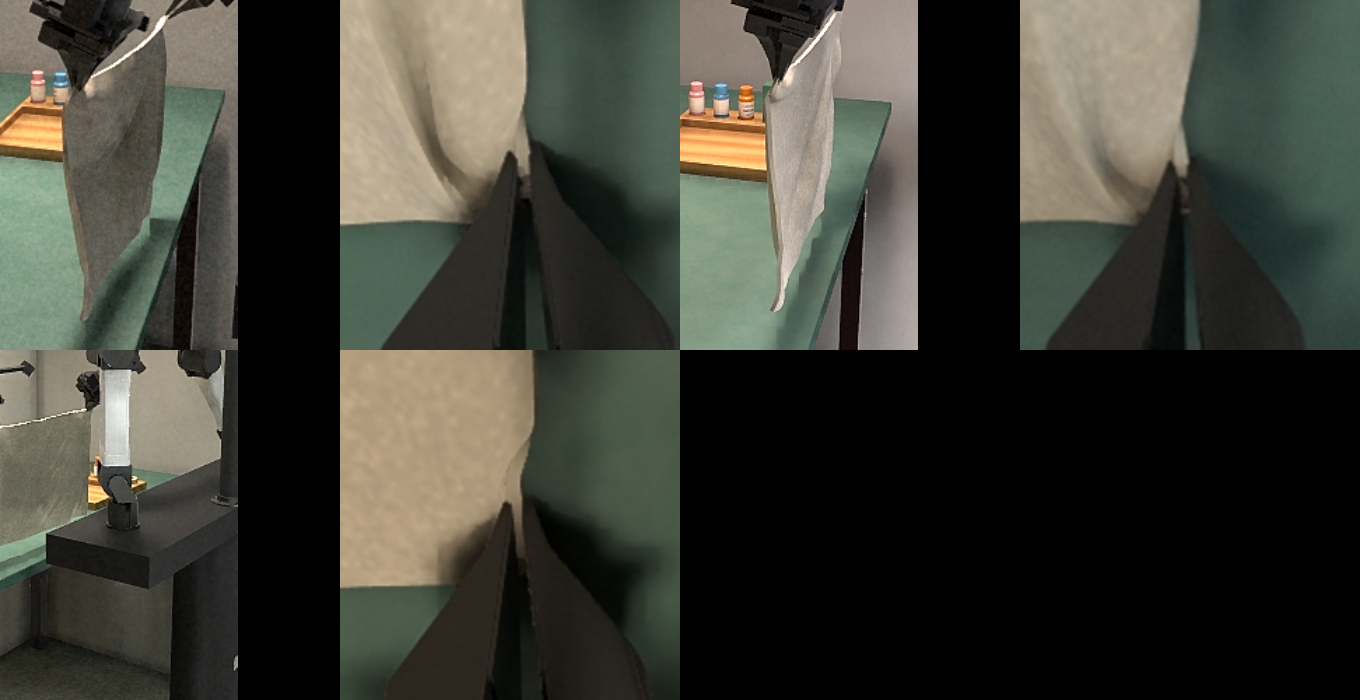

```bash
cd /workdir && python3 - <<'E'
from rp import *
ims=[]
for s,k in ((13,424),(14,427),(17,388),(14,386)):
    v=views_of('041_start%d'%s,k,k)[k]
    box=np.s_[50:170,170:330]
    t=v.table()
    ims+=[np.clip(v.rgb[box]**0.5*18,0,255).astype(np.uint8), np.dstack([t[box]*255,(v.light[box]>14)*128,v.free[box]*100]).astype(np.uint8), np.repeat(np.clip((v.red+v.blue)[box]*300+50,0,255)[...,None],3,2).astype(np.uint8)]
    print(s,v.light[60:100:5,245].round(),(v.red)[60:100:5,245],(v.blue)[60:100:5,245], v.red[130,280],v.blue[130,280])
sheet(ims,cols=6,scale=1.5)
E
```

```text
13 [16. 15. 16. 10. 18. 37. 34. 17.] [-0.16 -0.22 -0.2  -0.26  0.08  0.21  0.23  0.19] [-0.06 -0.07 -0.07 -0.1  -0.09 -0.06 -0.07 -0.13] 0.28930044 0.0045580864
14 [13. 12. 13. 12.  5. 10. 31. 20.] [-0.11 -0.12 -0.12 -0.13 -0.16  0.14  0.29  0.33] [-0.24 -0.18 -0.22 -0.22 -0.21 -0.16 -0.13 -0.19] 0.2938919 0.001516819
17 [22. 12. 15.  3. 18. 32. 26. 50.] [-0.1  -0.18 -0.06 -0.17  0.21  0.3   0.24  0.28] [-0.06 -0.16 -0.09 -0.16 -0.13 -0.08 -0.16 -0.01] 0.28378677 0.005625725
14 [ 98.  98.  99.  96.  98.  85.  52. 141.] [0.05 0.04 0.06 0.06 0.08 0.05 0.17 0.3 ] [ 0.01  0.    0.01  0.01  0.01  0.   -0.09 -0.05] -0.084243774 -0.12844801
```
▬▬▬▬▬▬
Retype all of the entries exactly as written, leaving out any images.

```bash
cd /workdir && python3 - <<'E'
from rp import *
ims=[]
for s,k in ((13,424),(14,427),(17,388),(14,386)):
    v=views_of('041_start%d'%s,k,k)[k]
    box=np.s_[50:170,170:330]
    t=v.table()
    ims+=[np.clip(v.rgb[box]**0.5*18,0,255).astype(np.uint8), np.dstack([t[box]*255,(v.light[box]>14)*128,v.free[box]*100]).astype(np.uint8), np.repeat(np.clip((v.red+v.blue)[box]*300+50,0,255)[...,None],3,2).astype(np.uint8)]
    print(s,v.light[60:100:5,245].round(),(v.red)[60:100:5,245],(v.blue)[60:100:5,245], v.red[130,280],v.blue[130,280])
sheet(ims,cols=6,scale=1.5)
E
```

```text
13 [16. 15. 16. 10. 18. 37. 34. 17.] [-0.16 -0.22 -0.2  -0.26  0.08  0.21  0.23  0.19] [-0.06 -0.07 -0.07 -0.1  -0.09 -0.06 -0.07 -0.13] 0.28930044 0.0045580864
14 [13. 12. 13. 12.  5. 10. 31. 20.] [-0.11 -0.12 -0.12 -0.13 -0.16  0.14  0.29  0.33] [-0.24 -0.18 -0.22 -0.22 -0.21 -0.16 -0.13 -0.19] 0.2938919 0.001516819
17 [22. 12. 15.  3. 18. 32. 26. 50.] [-0.1  -0.18 -0.06 -0.17  0.21  0.3   0.24  0.28] [-0.06 -0.16 -0.09 -0.16 -0.13 -0.08 -0.16 -0.01] 0.28378677 0.005625725
14 [ 98.  98.  99.  96.  98.  85.  52. 141.] [0.05 0.04 0.06 0.06 0.08 0.05 0.17 0.3 ] [ 0.01  0.    0.01  0.01  0.01  0.   -0.09 -0.05] -0.084243774 -0.12844801
```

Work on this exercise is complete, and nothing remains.